For example, it will AT RANDOM select items from your bookmarks and/or history to display when you are typing something in. (Always fun when you are trying to get to Maximum PC and the address for some porn site pops up in the search results on the drop-down, complete with boobie icon while your wife is looking over your shoulder! Now that's "Awesome"!) The algorithm it uses to determine results is horrendous, and it's nearly impossible to train properly. Oh yes, and the text and icons are so HUGE you can't see more than 10 entries before it scrolls off the bottom of your screen. HUGE WASTE OF SCREEN REAL ESTATE! Essentially, each and every function that Mozilla touts about it are PRECISELY the functions that make it a problem!

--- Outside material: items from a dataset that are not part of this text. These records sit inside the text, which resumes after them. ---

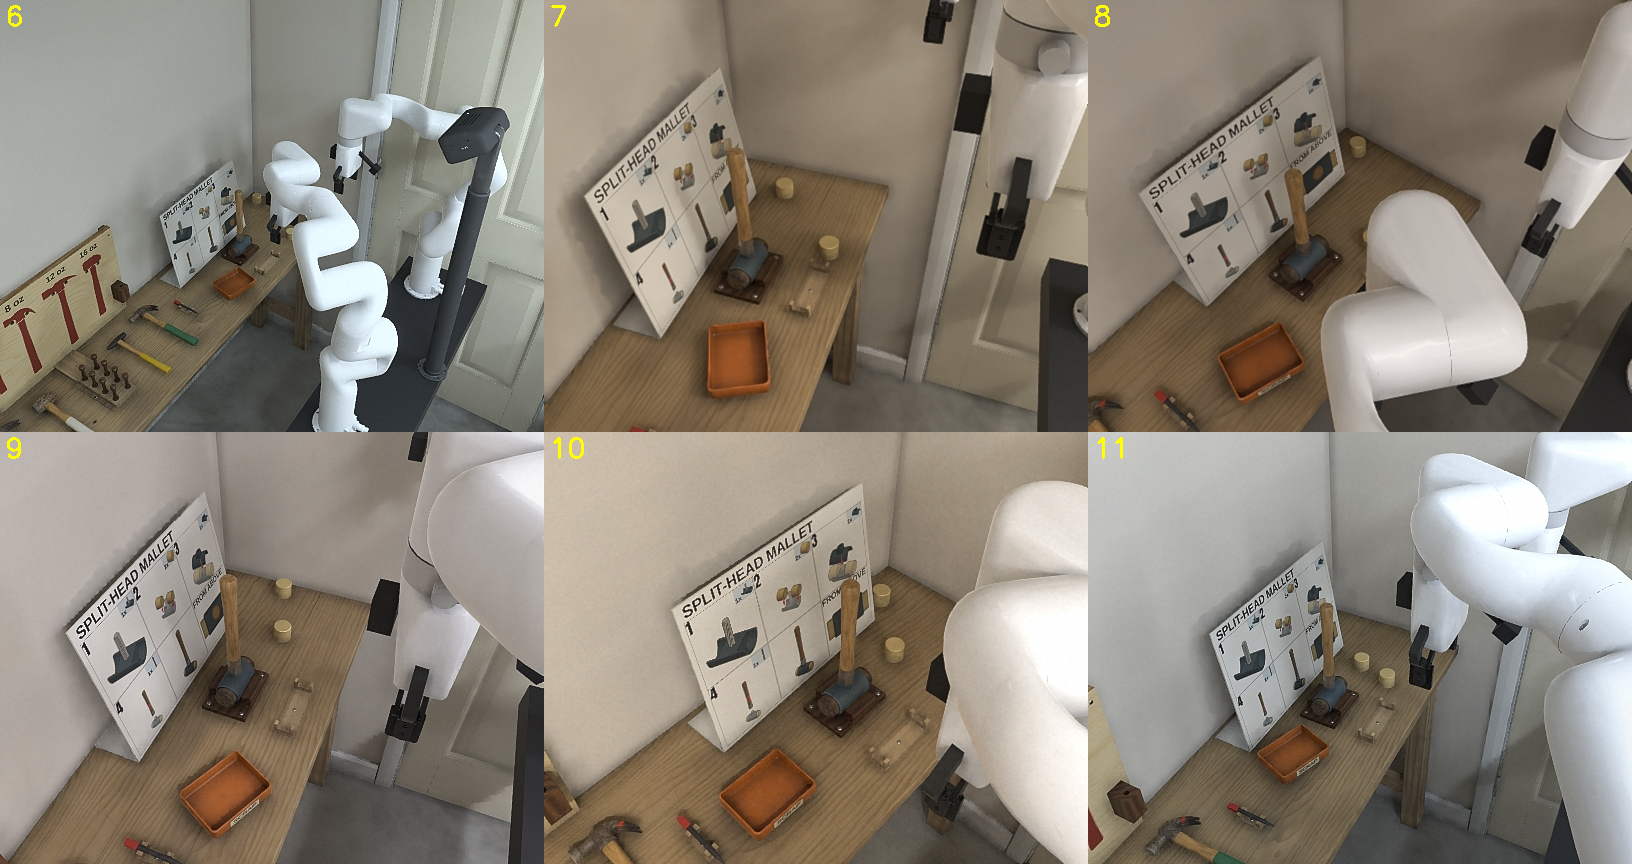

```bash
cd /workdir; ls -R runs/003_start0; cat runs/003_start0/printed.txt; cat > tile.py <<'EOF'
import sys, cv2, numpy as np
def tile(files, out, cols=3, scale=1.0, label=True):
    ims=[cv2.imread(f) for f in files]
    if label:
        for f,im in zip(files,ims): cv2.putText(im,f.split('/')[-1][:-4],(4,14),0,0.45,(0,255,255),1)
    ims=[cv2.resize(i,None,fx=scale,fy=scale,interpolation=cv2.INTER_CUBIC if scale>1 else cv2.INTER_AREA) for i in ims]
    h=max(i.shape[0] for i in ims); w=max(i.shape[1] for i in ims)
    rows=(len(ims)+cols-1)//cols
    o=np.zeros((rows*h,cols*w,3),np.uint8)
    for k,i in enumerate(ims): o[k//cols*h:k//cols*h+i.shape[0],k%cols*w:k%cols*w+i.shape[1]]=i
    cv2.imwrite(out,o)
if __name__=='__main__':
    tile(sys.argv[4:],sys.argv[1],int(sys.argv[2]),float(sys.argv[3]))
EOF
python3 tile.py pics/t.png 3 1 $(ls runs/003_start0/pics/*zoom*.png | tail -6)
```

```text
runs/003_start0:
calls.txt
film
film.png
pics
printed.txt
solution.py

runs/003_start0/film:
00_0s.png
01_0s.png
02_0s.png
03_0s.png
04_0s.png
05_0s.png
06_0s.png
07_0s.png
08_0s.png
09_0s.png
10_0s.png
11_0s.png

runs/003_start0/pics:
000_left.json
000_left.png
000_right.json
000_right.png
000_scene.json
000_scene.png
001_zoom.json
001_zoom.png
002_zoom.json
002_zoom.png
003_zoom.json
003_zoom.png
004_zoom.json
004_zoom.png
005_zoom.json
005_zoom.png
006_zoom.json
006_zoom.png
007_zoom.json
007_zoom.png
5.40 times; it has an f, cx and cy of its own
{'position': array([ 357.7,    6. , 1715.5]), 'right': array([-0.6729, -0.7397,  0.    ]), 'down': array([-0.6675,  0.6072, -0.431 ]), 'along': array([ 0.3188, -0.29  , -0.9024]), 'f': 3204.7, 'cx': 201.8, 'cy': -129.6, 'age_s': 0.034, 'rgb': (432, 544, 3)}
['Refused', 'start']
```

In short, it STINKS.
Yet despite howls of protest from hundreds of people, the Mozilla devs continue to flip the user base the bird and FORCE people to use the Awful Bar rather than simply make the darn thing an extension that people can add on using the built-in add-ons functionality.
Thus, I (and many, many others) have been forced back to FF2 until somebody spends some time smacking the Mozilla devs around with the clue bat.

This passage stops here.